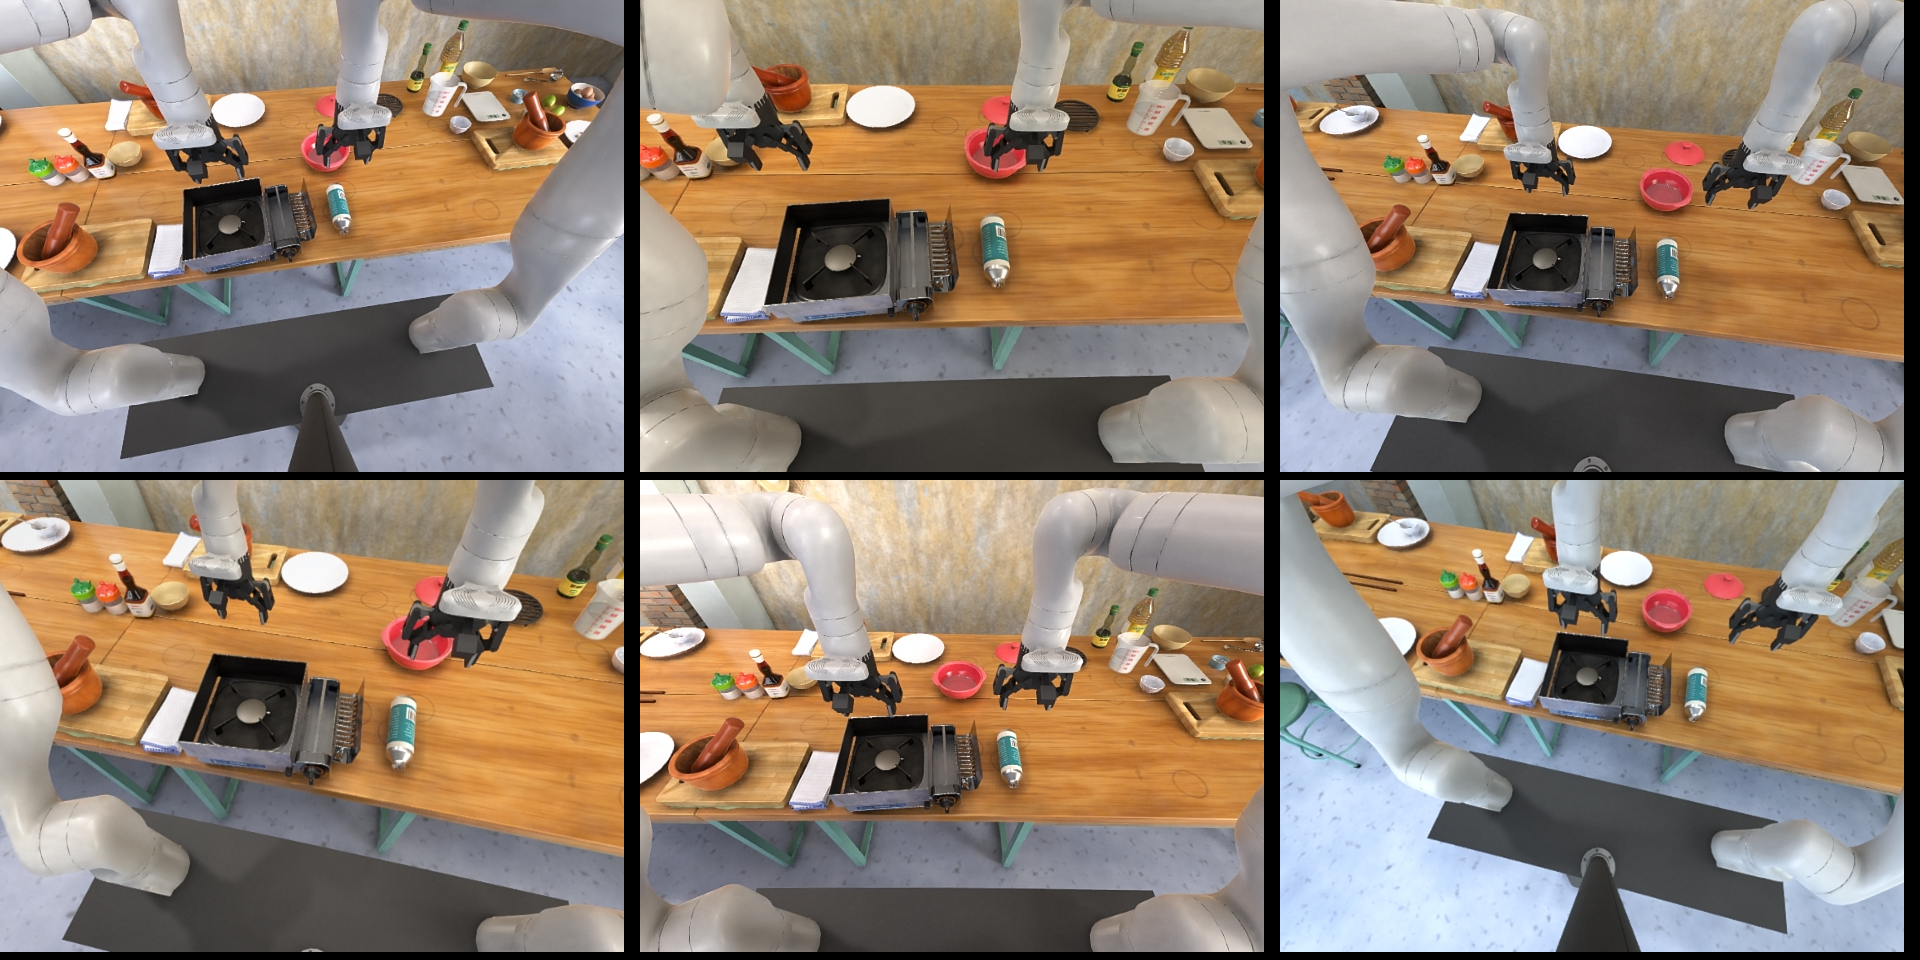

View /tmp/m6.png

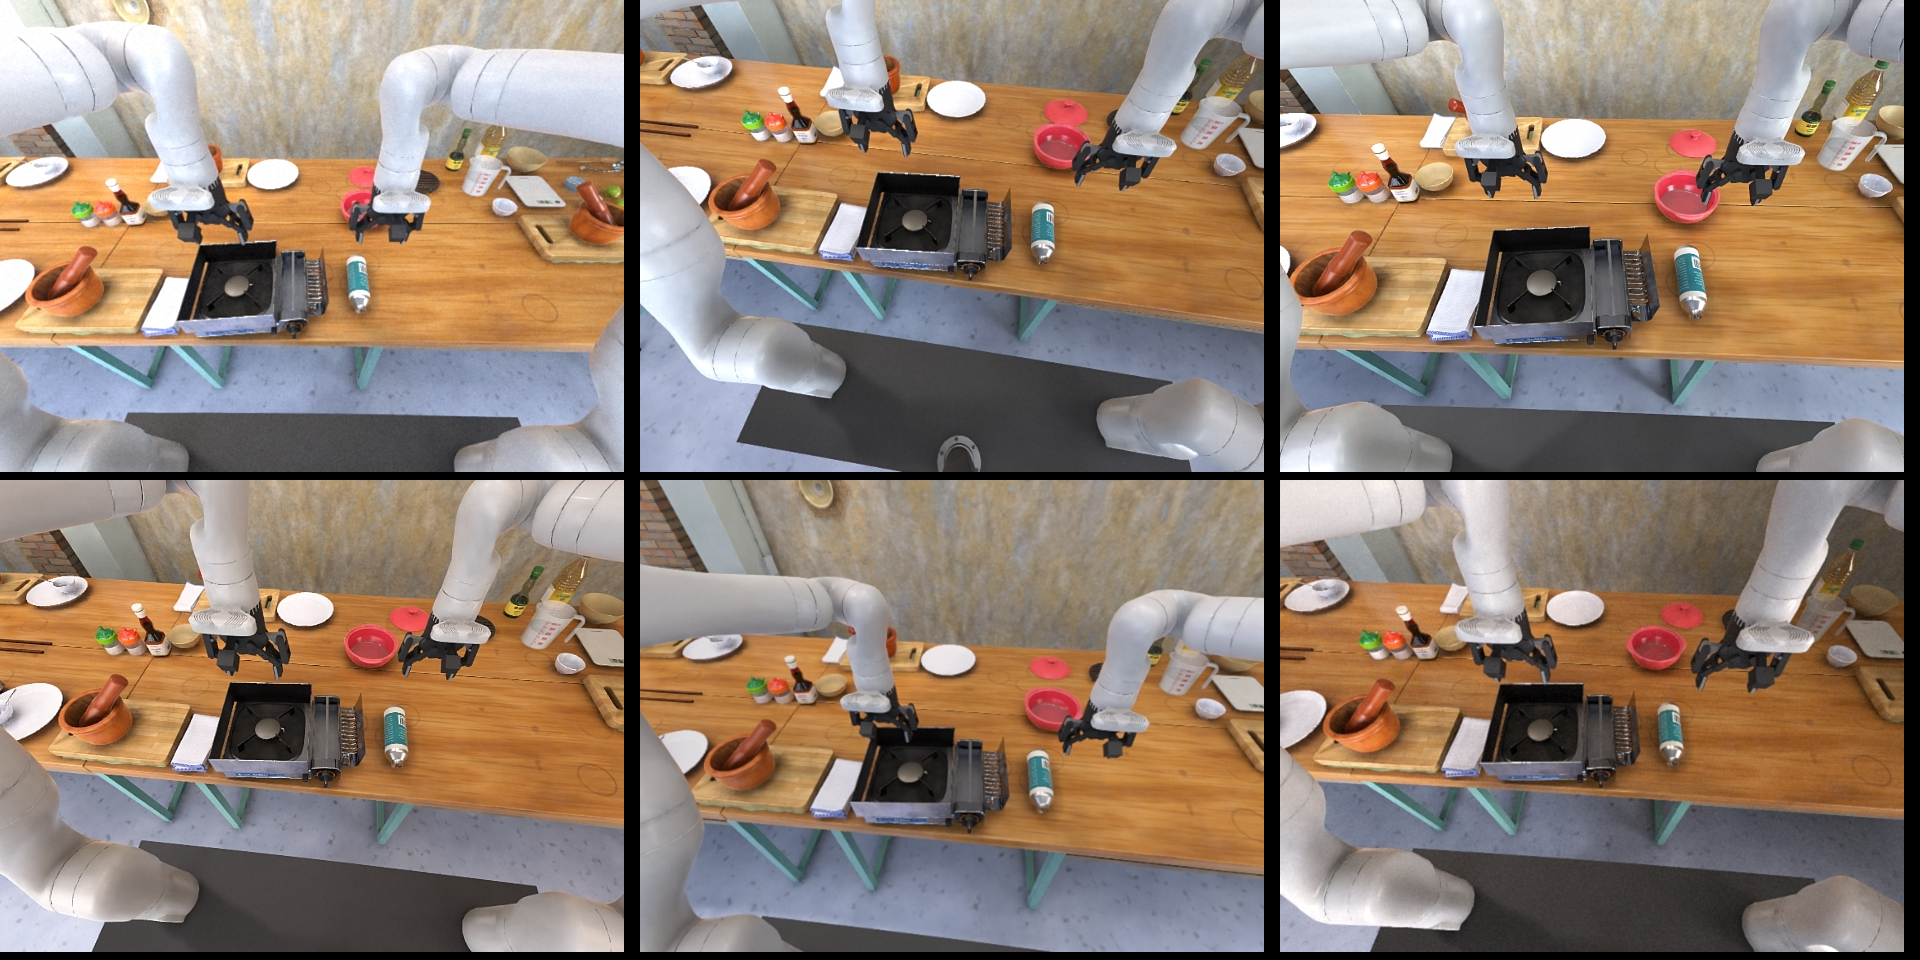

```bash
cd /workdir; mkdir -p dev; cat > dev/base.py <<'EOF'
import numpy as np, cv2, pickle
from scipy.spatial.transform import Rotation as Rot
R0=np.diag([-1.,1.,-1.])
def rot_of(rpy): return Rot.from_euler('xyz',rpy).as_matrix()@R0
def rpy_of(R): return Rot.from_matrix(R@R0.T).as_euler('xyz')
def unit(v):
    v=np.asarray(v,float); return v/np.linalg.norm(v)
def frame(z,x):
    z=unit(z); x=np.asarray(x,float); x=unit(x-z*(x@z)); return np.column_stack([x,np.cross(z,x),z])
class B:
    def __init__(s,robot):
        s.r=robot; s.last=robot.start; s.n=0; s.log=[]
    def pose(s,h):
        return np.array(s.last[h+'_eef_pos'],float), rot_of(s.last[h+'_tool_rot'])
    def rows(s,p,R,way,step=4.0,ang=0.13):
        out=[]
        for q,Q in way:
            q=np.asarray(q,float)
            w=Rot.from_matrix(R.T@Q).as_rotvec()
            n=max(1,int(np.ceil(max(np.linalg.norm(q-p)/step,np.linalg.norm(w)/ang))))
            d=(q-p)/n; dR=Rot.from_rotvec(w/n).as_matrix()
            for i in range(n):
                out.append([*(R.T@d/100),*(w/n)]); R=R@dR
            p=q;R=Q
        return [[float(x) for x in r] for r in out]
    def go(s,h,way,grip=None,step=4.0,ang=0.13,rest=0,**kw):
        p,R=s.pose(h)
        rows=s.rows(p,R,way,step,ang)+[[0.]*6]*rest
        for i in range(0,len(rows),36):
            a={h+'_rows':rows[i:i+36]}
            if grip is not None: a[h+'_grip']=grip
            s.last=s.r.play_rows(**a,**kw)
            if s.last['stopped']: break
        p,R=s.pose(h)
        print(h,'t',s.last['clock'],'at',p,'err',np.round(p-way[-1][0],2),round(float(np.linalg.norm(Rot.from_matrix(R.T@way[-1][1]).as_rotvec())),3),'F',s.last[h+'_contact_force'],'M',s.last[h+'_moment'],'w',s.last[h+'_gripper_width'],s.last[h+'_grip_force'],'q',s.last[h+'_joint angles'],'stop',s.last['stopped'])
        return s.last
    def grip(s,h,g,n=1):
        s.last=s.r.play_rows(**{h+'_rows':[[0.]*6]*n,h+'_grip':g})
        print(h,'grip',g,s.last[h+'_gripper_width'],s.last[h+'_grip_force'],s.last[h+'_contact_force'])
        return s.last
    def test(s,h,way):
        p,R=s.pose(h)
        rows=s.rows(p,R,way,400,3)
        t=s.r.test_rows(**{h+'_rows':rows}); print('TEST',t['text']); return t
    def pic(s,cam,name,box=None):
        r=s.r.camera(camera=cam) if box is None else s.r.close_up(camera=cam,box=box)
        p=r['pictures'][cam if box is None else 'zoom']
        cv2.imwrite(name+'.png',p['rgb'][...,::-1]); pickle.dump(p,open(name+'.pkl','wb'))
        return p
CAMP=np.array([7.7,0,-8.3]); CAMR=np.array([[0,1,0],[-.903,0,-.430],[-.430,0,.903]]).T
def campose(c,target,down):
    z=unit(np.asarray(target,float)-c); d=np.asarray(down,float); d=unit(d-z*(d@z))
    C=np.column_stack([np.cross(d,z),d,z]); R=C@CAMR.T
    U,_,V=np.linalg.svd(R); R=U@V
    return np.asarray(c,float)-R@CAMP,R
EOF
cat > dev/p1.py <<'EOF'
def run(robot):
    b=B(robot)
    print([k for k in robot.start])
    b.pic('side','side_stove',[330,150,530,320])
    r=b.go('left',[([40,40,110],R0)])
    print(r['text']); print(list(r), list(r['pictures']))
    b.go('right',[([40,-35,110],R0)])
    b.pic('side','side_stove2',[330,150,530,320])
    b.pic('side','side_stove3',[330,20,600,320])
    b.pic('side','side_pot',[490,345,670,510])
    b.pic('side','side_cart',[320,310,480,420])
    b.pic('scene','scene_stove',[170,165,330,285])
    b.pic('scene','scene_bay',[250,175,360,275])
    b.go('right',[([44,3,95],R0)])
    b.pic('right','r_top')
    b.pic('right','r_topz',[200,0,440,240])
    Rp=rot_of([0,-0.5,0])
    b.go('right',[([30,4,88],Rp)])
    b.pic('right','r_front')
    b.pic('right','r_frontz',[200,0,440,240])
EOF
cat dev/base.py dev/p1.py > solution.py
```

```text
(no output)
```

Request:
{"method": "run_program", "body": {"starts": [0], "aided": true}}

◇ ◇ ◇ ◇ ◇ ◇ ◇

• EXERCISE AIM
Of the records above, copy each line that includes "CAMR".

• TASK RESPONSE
CAMP=np.array([7.7,0,-8.3]); CAMR=np.array([[0,1,0],[-.903,0,-.430],[-.430,0,.903]]).T
    C=np.column_stack([np.cross(d,z),d,z]); R=C@CAMR.T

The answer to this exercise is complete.